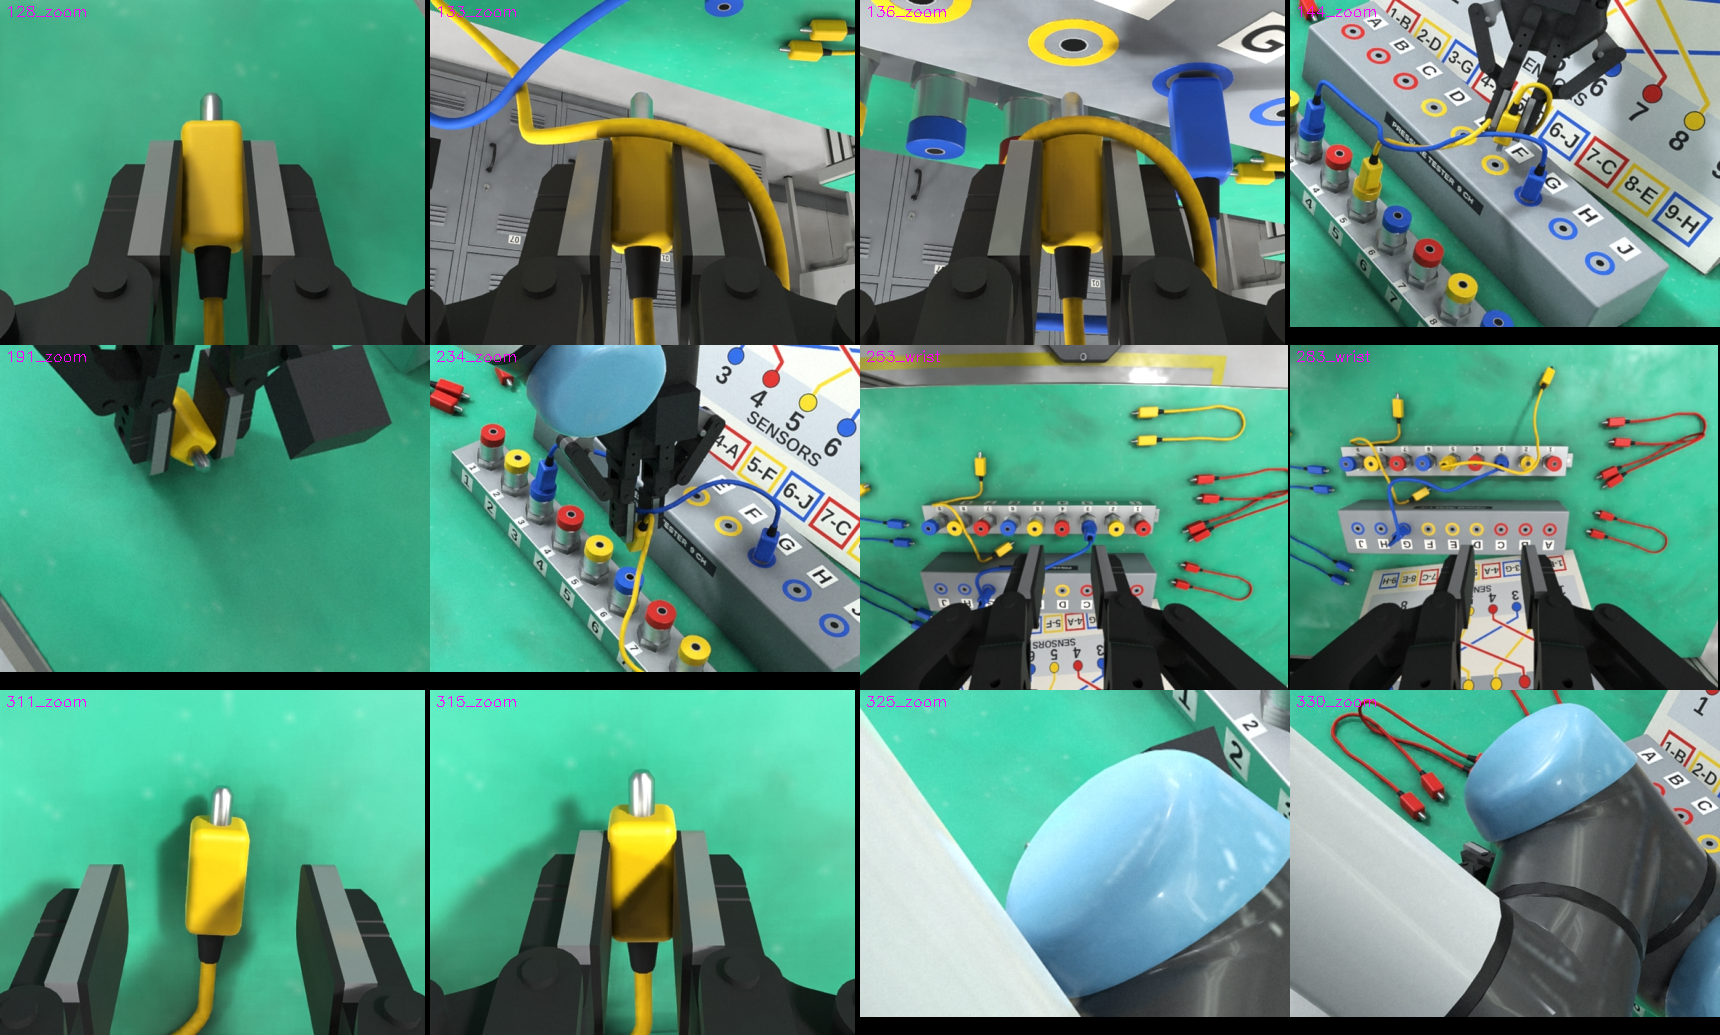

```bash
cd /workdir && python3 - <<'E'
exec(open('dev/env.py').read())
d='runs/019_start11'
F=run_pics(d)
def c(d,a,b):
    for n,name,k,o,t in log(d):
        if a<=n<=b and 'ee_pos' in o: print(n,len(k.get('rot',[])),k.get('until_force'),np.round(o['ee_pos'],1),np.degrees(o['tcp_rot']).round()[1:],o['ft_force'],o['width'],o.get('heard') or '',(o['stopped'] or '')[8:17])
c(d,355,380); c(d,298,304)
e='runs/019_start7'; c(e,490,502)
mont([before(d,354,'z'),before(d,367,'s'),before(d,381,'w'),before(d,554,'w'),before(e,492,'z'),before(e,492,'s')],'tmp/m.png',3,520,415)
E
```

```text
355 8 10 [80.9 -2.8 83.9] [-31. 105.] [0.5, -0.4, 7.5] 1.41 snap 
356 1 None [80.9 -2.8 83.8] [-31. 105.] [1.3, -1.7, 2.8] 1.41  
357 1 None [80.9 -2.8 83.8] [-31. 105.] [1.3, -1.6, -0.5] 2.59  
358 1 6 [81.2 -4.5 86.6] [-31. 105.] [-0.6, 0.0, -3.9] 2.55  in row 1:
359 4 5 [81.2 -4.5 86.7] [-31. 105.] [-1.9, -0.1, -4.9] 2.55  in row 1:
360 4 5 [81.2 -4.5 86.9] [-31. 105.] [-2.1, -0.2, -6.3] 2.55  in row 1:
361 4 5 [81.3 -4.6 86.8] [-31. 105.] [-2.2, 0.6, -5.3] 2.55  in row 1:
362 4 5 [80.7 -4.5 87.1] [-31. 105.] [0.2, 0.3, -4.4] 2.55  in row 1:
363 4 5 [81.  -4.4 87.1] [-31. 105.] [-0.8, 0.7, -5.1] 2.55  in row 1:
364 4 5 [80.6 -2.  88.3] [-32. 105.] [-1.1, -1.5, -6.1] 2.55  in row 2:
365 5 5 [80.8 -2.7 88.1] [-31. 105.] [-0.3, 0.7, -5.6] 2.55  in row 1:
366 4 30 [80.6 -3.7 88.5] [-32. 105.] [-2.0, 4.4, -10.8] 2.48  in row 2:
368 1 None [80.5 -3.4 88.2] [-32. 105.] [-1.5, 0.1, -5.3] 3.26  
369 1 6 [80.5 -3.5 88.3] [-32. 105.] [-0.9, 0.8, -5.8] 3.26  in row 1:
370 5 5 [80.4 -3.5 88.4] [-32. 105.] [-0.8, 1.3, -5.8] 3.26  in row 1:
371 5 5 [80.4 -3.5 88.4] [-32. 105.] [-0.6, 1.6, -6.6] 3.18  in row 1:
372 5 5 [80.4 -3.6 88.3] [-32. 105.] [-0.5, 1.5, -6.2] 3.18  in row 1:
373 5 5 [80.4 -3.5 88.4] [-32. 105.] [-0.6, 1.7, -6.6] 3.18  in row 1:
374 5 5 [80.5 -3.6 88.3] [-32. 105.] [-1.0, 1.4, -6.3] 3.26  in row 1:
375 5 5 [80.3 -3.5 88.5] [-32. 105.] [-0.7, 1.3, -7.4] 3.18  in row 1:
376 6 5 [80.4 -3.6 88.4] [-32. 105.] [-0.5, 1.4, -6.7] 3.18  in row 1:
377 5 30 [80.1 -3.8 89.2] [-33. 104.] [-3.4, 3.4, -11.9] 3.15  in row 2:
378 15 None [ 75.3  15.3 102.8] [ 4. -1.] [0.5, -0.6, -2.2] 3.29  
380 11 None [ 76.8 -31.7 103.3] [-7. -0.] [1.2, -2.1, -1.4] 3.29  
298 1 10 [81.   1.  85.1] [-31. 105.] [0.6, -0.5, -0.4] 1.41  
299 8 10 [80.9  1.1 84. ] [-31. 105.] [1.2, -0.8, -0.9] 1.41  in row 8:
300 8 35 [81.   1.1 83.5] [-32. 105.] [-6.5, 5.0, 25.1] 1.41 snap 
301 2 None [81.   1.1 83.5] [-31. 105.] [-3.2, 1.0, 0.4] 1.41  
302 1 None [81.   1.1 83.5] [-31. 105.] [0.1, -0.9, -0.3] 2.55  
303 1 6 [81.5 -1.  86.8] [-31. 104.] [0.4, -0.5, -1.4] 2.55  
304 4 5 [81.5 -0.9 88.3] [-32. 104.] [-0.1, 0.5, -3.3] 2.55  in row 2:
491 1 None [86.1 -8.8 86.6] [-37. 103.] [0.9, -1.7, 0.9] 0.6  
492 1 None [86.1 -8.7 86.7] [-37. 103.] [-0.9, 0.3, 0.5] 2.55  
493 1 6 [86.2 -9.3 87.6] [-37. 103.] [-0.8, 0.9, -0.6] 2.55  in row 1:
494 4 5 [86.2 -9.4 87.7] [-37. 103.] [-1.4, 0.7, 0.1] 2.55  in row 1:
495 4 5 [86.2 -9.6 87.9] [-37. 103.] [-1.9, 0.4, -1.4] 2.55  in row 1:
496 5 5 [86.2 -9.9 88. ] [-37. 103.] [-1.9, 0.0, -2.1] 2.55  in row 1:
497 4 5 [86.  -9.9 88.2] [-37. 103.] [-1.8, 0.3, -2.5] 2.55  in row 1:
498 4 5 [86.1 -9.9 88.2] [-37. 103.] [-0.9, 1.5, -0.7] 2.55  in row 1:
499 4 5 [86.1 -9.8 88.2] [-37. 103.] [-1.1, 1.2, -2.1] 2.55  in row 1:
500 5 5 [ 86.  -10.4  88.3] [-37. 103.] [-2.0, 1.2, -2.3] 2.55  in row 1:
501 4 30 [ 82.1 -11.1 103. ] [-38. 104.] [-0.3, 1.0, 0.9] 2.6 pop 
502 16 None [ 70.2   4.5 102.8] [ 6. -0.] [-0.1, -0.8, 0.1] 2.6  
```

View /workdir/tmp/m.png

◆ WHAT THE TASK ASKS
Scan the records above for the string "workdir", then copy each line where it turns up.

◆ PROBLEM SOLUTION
cd /workdir && python3 - <<'E'
View /workdir/tmp/m.png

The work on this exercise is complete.